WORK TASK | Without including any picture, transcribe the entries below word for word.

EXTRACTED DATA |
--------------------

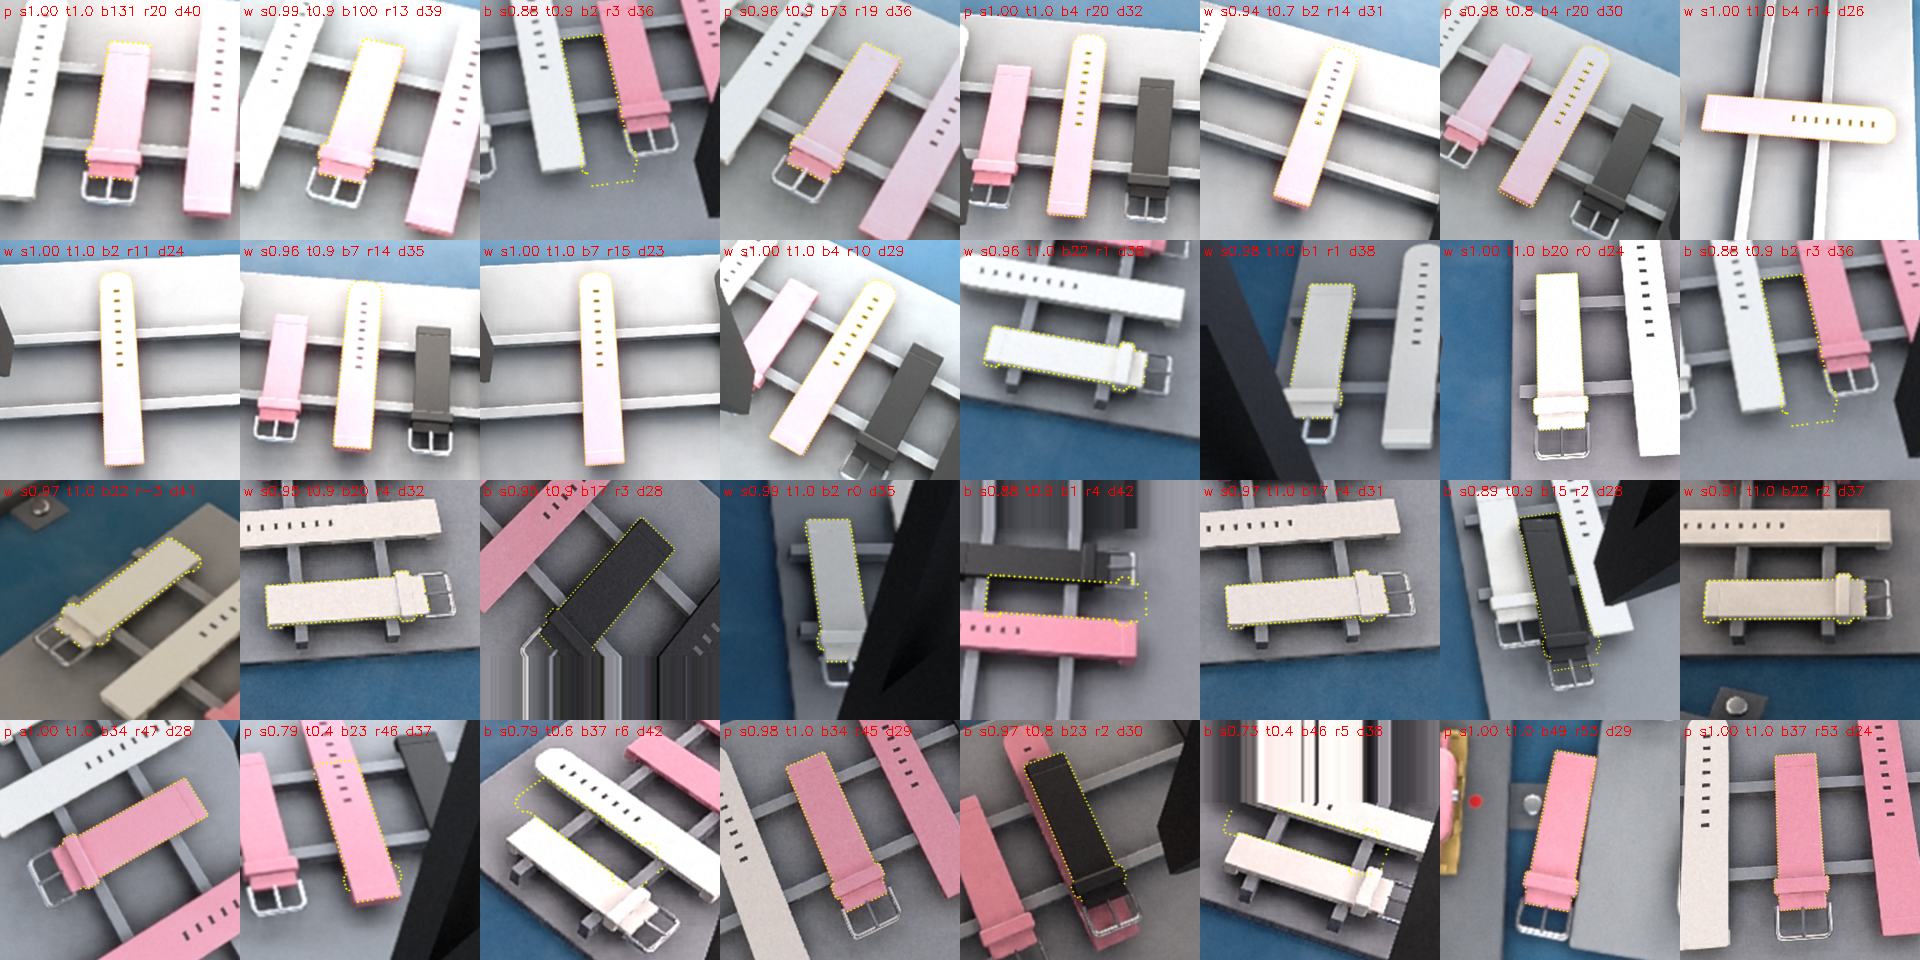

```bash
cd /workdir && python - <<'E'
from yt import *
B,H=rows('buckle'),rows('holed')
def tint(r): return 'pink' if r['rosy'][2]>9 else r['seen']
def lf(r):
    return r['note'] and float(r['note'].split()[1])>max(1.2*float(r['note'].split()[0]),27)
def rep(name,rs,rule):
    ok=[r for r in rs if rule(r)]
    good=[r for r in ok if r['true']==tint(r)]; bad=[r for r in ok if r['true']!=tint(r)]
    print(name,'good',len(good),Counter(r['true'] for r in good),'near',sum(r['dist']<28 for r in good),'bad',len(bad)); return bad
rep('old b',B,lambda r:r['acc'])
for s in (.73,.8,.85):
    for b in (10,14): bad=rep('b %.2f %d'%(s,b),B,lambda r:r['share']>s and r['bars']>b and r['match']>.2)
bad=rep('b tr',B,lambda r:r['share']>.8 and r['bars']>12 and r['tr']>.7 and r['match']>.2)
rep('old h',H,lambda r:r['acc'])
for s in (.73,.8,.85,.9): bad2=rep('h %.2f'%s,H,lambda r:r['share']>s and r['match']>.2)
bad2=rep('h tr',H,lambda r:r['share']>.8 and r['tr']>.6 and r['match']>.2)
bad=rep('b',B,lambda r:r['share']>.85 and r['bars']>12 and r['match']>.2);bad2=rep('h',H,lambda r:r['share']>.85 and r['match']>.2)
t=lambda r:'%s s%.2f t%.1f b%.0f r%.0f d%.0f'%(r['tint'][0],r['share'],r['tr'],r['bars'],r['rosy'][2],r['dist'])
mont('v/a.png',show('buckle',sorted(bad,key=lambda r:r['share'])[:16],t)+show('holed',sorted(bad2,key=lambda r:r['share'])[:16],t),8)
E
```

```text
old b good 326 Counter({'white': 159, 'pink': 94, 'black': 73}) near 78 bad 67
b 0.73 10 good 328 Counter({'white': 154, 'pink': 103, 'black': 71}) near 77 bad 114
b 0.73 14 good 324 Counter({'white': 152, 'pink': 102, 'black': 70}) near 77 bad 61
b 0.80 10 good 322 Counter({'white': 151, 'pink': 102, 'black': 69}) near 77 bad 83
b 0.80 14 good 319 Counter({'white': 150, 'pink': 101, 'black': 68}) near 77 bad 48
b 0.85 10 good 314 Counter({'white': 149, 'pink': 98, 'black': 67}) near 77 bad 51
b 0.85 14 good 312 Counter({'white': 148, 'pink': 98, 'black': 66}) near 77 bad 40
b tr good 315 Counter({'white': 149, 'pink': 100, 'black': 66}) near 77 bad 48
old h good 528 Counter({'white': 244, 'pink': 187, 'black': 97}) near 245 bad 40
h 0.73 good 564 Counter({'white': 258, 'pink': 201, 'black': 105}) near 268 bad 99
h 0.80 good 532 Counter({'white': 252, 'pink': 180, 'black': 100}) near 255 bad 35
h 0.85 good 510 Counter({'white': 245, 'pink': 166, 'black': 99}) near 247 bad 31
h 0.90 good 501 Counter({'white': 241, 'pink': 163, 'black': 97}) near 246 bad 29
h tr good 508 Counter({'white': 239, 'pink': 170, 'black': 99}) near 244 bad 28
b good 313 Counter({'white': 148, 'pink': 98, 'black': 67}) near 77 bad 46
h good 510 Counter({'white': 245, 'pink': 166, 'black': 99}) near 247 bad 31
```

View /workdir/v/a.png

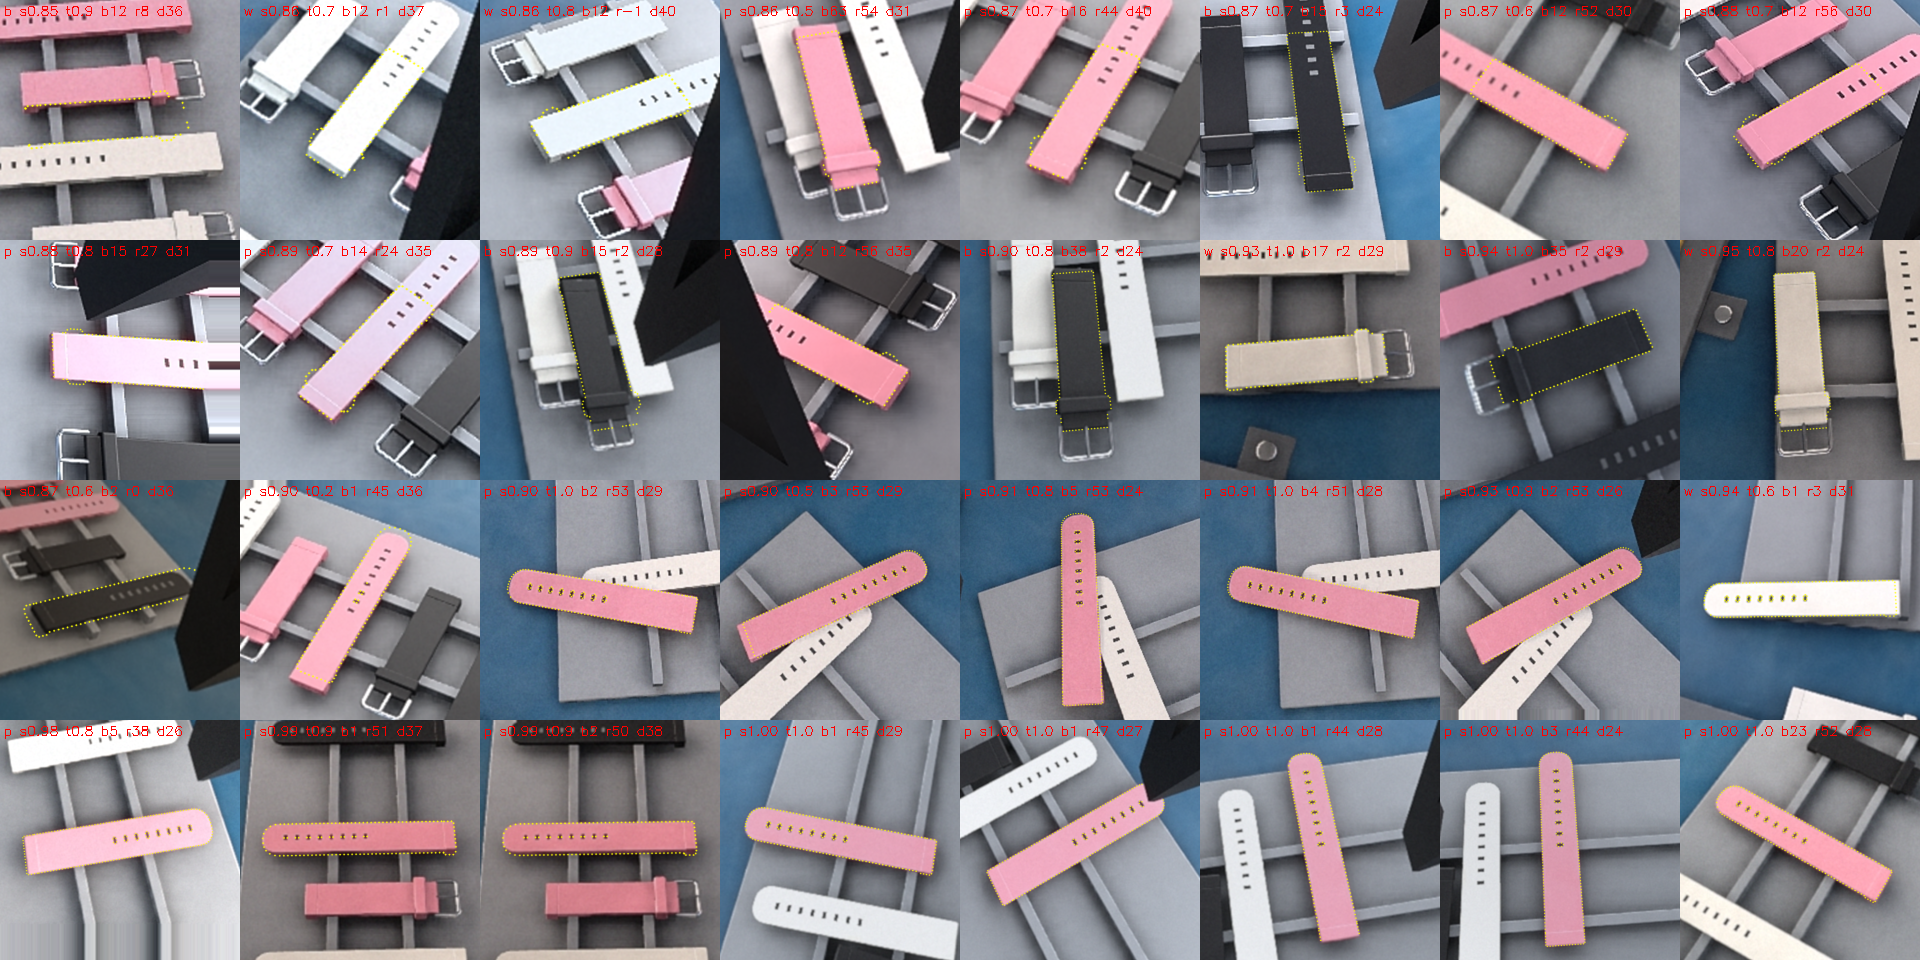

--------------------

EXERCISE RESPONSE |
```bash
cd /workdir && python - <<'E'
from yt import *
B,H=rows('buckle'),rows('holed')
def tint(r): return 'pink' if r['rosy'][2]>9 else r['seen']
def lf(r):
    return r['note'] and float(r['note'].split()[1])>max(1.2*float(r['note'].split()[0]),27)
def rep(name,rs,rule):
    ok=[r for r in rs if rule(r)]
    good=[r for r in ok if r['true']==tint(r)]; bad=[r for r in ok if r['true']!=tint(r)]
    print(name,'good',len(good),Counter(r['true'] for r in good),'near',sum(r['dist']<28 for r in good),'bad',len(bad)); return bad
rep('old b',B,lambda r:r['acc'])
for s in (.73,.8,.85):
    for b in (10,14): bad=rep('b %.2f %d'%(s,b),B,lambda r:r['share']>s and r['bars']>b and r['match']>.2)
bad=rep('b tr',B,lambda r:r['share']>.8 and r['bars']>12 and r['tr']>.7 and r['match']>.2)
rep('old h',H,lambda r:r['acc'])
for s in (.73,.8,.85,.9): bad2=rep('h %.2f'%s,H,lambda r:r['share']>s and r['match']>.2)
bad2=rep('h tr',H,lambda r:r['share']>.8 and r['tr']>.6 and r['match']>.2)
bad=rep('b',B,lambda r:r['share']>.85 and r['bars']>12 and r['match']>.2);bad2=rep('h',H,lambda r:r['share']>.85 and r['match']>.2)
t=lambda r:'%s s%.2f t%.1f b%.0f r%.0f d%.0f'%(r['tint'][0],r['share'],r['tr'],r['bars'],r['rosy'][2],r['dist'])
mont('v/a.png',show('buckle',sorted(bad,key=lambda r:r['share'])[:16],t)+show('holed',sorted(bad2,key=lambda r:r['share'])[:16],t),8)
E
```

```text
old b good 326 Counter({'white': 159, 'pink': 94, 'black': 73}) near 78 bad 67
b 0.73 10 good 328 Counter({'white': 154, 'pink': 103, 'black': 71}) near 77 bad 114
b 0.73 14 good 324 Counter({'white': 152, 'pink': 102, 'black': 70}) near 77 bad 61
b 0.80 10 good 322 Counter({'white': 151, 'pink': 102, 'black': 69}) near 77 bad 83
b 0.80 14 good 319 Counter({'white': 150, 'pink': 101, 'black': 68}) near 77 bad 48
b 0.85 10 good 314 Counter({'white': 149, 'pink': 98, 'black': 67}) near 77 bad 51
b 0.85 14 good 312 Counter({'white': 148, 'pink': 98, 'black': 66}) near 77 bad 40
b tr good 315 Counter({'white': 149, 'pink': 100, 'black': 66}) near 77 bad 48
old h good 528 Counter({'white': 244, 'pink': 187, 'black': 97}) near 245 bad 40
h 0.73 good 564 Counter({'white': 258, 'pink': 201, 'black': 105}) near 268 bad 99
h 0.80 good 532 Counter({'white': 252, 'pink': 180, 'black': 100}) near 255 bad 35
h 0.85 good 510 Counter({'white': 245, 'pink': 166, 'black': 99}) near 247 bad 31
h 0.90 good 501 Counter({'white': 241, 'pink': 163, 'black': 97}) near 246 bad 29
h tr good 508 Counter({'white': 239, 'pink': 170, 'black': 99}) near 244 bad 28
b good 313 Counter({'white': 148, 'pink': 98, 'black': 67}) near 77 bad 46
h good 510 Counter({'white': 245, 'pink': 166, 'black': 99}) near 247 bad 31
```

View /workdir/v/a.png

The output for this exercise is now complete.